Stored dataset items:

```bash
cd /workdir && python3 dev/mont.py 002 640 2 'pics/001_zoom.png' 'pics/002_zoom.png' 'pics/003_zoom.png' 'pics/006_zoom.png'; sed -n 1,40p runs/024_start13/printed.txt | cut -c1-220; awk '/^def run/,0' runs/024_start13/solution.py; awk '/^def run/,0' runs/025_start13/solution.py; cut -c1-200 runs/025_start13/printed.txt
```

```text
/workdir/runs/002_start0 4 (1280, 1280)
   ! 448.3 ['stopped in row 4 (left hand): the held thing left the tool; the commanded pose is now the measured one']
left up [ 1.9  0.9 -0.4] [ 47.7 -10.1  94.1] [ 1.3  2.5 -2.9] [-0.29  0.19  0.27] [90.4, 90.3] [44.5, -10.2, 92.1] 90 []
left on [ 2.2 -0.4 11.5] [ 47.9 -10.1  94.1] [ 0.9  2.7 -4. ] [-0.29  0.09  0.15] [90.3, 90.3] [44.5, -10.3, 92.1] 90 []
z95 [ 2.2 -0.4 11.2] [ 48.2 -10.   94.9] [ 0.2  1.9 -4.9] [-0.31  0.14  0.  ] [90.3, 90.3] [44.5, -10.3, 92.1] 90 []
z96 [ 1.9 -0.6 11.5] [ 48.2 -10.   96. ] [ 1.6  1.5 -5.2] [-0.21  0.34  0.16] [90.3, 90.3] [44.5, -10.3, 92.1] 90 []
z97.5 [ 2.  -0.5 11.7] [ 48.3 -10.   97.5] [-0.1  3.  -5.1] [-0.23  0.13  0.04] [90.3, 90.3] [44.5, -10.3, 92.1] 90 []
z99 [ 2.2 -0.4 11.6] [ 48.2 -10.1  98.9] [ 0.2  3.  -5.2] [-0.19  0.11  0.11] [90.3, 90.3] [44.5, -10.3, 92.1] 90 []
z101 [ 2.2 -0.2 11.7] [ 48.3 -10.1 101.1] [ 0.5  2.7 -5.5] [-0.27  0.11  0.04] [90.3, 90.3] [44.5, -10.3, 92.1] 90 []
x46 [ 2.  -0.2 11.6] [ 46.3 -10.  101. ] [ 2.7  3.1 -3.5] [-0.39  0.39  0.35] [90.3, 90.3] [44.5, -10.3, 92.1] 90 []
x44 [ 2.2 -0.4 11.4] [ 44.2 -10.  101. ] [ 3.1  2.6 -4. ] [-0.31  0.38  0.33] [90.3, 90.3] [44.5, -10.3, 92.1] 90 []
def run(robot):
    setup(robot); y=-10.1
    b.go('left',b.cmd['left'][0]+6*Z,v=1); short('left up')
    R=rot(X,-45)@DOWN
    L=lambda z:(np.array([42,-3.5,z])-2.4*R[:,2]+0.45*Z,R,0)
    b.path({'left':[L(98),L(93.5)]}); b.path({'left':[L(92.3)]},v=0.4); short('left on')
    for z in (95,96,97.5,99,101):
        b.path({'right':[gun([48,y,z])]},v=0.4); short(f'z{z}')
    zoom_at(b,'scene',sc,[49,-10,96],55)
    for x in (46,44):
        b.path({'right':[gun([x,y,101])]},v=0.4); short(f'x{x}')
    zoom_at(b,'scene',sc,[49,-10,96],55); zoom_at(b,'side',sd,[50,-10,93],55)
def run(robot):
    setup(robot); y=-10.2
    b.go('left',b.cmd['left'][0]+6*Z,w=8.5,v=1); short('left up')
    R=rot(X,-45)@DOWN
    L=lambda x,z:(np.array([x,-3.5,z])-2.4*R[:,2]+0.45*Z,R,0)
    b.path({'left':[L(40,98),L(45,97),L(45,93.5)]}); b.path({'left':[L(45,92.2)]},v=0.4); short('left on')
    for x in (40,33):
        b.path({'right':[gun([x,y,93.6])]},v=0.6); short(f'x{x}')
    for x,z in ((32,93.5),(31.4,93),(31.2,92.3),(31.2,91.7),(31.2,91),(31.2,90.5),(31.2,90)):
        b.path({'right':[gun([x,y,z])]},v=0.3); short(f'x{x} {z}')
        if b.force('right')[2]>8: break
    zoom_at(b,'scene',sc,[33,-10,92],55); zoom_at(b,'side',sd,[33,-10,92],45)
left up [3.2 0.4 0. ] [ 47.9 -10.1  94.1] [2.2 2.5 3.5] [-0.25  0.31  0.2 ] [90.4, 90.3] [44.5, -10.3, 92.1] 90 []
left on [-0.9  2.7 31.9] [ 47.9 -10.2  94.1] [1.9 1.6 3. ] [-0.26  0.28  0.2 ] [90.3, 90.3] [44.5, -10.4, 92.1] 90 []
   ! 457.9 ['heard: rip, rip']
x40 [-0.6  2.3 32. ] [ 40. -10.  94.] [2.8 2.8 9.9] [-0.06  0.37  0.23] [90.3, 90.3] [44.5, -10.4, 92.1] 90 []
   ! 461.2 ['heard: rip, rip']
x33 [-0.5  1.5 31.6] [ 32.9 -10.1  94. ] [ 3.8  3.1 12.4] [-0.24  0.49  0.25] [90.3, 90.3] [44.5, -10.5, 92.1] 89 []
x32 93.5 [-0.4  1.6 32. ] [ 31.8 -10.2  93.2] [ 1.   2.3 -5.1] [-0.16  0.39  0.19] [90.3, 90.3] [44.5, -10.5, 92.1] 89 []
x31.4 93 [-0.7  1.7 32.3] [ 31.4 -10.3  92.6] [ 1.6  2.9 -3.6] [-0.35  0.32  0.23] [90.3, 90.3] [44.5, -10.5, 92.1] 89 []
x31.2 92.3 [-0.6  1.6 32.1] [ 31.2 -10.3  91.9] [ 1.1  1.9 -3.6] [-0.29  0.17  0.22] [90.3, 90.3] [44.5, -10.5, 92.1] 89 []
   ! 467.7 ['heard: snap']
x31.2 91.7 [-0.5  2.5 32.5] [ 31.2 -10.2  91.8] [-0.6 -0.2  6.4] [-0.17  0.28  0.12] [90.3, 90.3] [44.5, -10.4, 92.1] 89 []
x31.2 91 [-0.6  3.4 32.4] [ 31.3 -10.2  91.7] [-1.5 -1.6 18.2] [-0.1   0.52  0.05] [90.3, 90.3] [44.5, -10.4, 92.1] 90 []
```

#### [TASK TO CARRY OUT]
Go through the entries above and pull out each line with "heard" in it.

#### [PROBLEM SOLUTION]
   ! 457.9 ['heard: rip, rip']
   ! 461.2 ['heard: rip, rip']
   ! 467.7 ['heard: snap']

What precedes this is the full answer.